Among other industries, most of the storied IT firms in India (and I happened to work for one of them until very recently) are talking about cost cuts, improving efficiencies & down sizing (no major lay-offs planned though, no not yet) in view of the accelerating contraction in the global markets.

Conservation, safety, and avoiding risk seem to be the current flavor of the season.

Fear is paralyzing. Indeed.

How could then one explain the raw energy, optimism & bold plans I saw in the teams of those start-ups mentioned earlier? An aberration? Odd-balls, mavericks - not able to read the macro level economic indicators?

 I think not.

These firms - and many others like them - are betting on their purple cows (phrase made famous by Seth Godin in his best seller by the same name). Remarkable (and NOT just very good) products/ services targeted at the very edge of the markets. Niche products designed for the early adopters/ enthusiasts of the markets they are targeting.

And these are niches that would give them their 10-20 Millions I was alluding to earlier. And if the story is indeed right, many of these services could potentially go on to become block-busters - making them hundreds of millions of dollars if not billions…

So what does this mean to the many of the big boys stuck by an - in their own words - economic Tsunami? 

While they continue their effort to cut capacities matching the contracting demand, should they not be investing in building a portfolio of purple cows? 

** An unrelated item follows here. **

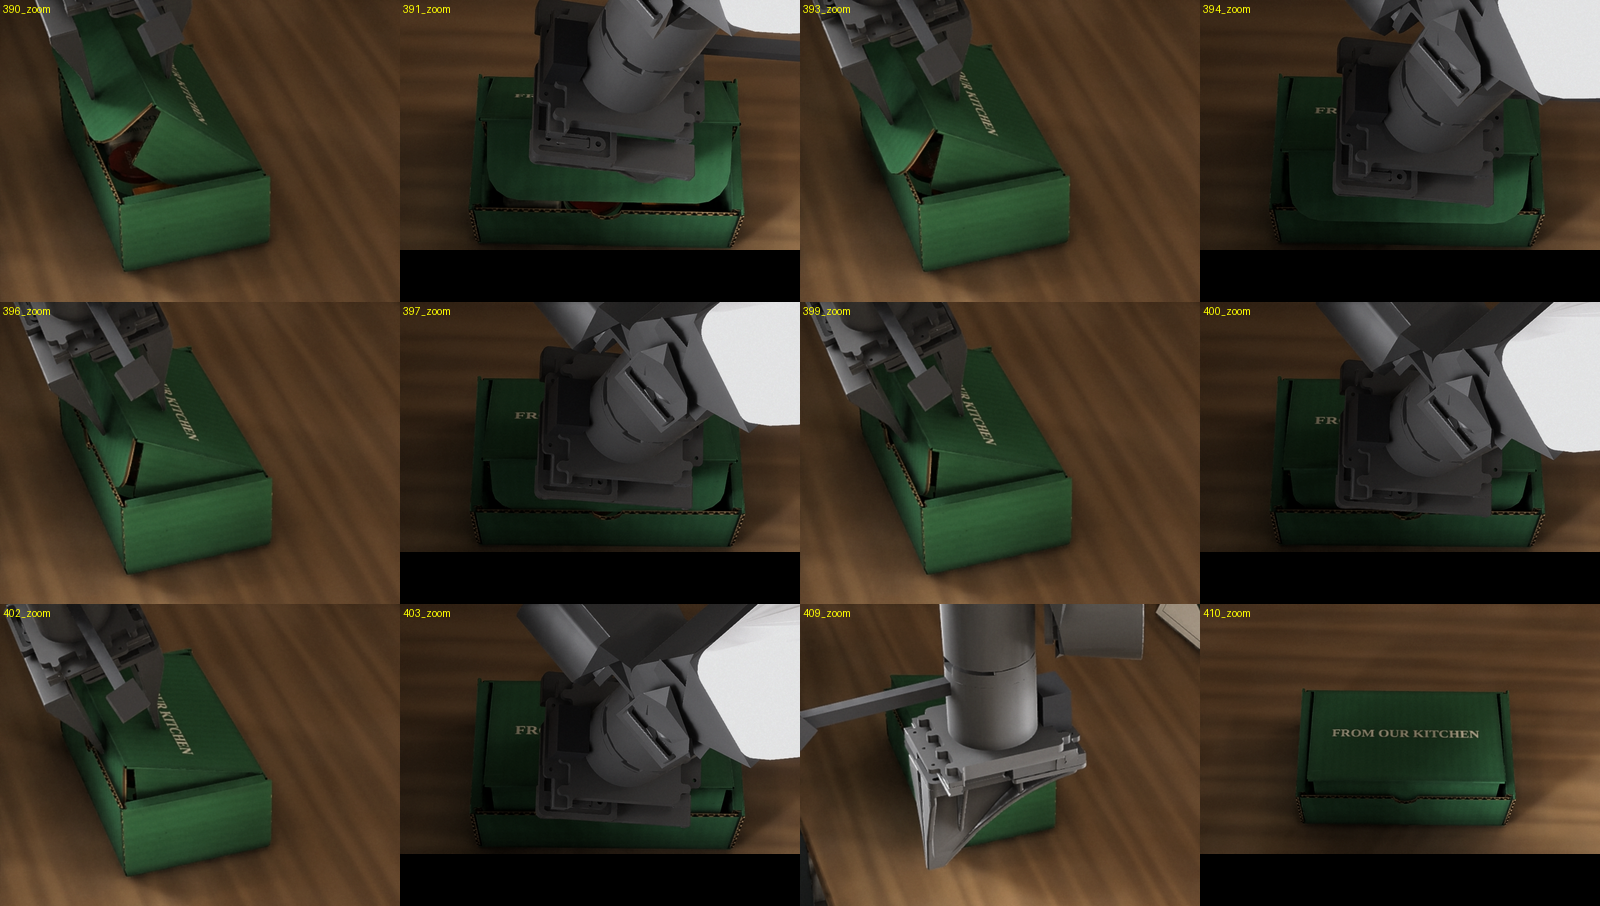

Launching remarkable products/ services for the edges of the market? Finding and unleashing teams of odd-balls & mavericks who would be ready to risk their careers going after 10-20 millions ( a rounding error in a company with revenues in excess of many billions) to build early market positions? 

Do they have systems and processes in place to react fast enough in a completely different marketplace? I guess there’re no easy answers, but I know this to be one surefire way to potentially have a block-buster at hand when the market rebounds in a couple of years.

Do we have a case for genuine entrepreneurship here? Hairy-Bold-Audacious entrepreneurship? Anyone?